Architects rendering of the proposed renovated Jones Library. Finegold Alexander Architects. Photo: Jones Library

By Art and Maura Keene

Here’s the (multi) million dollar question: can the Jones Library renovation and expansion be completed for $15.8 million total cost to the Town? If the answer is yes, and they have the receipts to prove it, it makes sense to move forward. But it will likely cost much more than that. And given that the Trustees’ financial reporting to date has been rife with omissions, distortions, and ambiguities, there is, unfortunately, little reason to have much faith in their assurances.  

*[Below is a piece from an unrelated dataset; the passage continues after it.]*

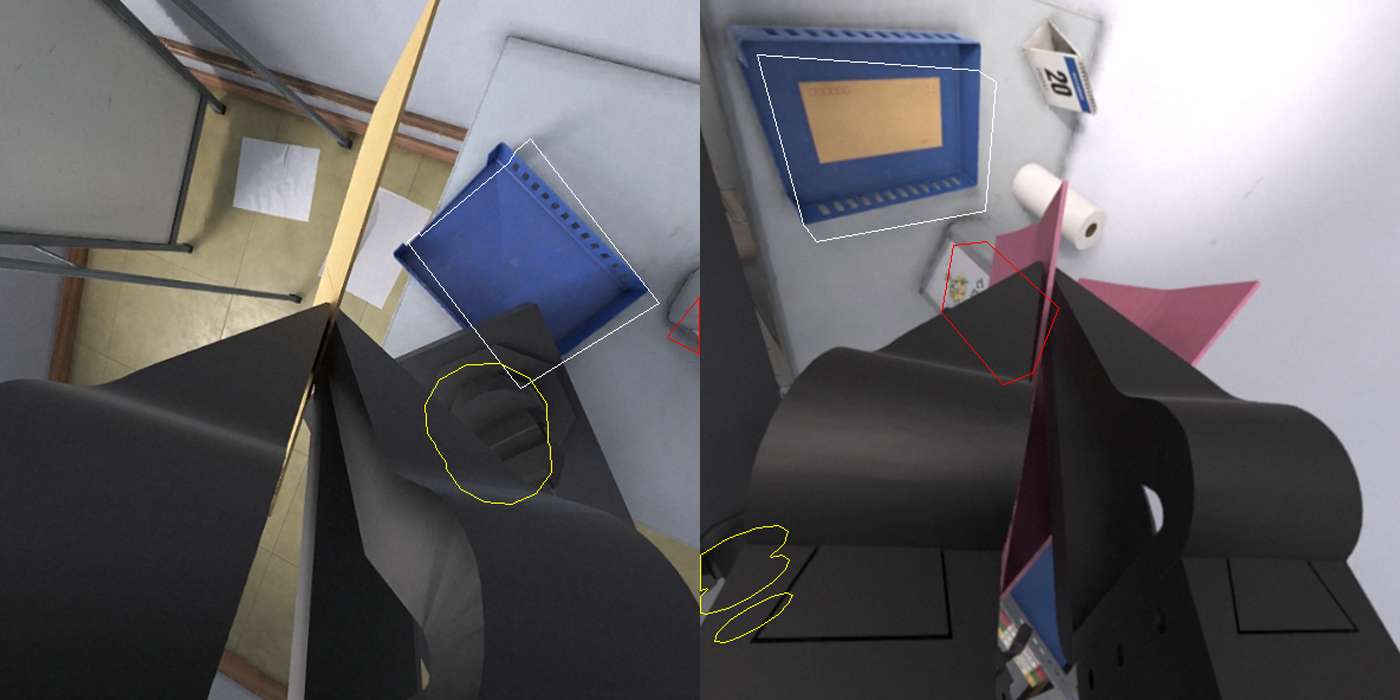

If the library folk want the Town to commit to funding the project, they must be forthright with the financial details. A decision like this has effects that ripple out and impact other Town needs, so it behooves elected representatives and Town employees to check the numbers thoroughly before making a decision. If the numbers withstand scrutiny, and there is certainty that the Town will not be on the hook for more than $15.8 million, then let’s approve this plan and move on to the school and the firehouse. But that vetting has not yet happened.

With a Library-Trustee-imposed deadline just six weeks away, the Town is once again thrust into full campaign mode. The local Political Action Committee, Amherst Forward, has been feverishly emailing their list of followers, urging them to lobby the Town Council to vote yes to fund the library’s expansion plan. As the good marketeers that they are, they draw parallels to the divisive school vote of a few years ago in a blatant attempt to raise the temperature and instill an angry response from their supporters. What they omit in the retelling is that the new school plan will be far better than the old one in every aspect, perhaps even costing the Town the same amount of money, even when accounting for escalation in construction costs and the premium for meeting the Net Zero Energy Bylaw. (Recall that the old plan incorporated the use of fossil fuels to power the overly-large school.)

Rather than debate the facts, Amherst Forward simply labels those who disagree with their approach, “naysayers.” But their claims that a renovation of the Jones would cost the same as the expansion — and take eight to ten years — do not hold up to scrutiny. In fact, when compared side-by-side using similar assumptions, a repair/renovation could cost the Town millions less than the expansion project and be completed in the same timeframe.

Amherst Forward’s slogan is “Connect the Dots,” but in a recent email to their private listserv, they simultaneously urged the Jones expansion project to be funded and school budget cuts be reversed. They failed to connect that the funding for both come primarily from the same pot (property taxes) and operating budget cuts for all Town departments are due in part to the pursuit of the very building projects that the PAC wants, since the projects would require that more funds be funneled away from the operating budget to the capital budget to afford the future debt. (see here and here).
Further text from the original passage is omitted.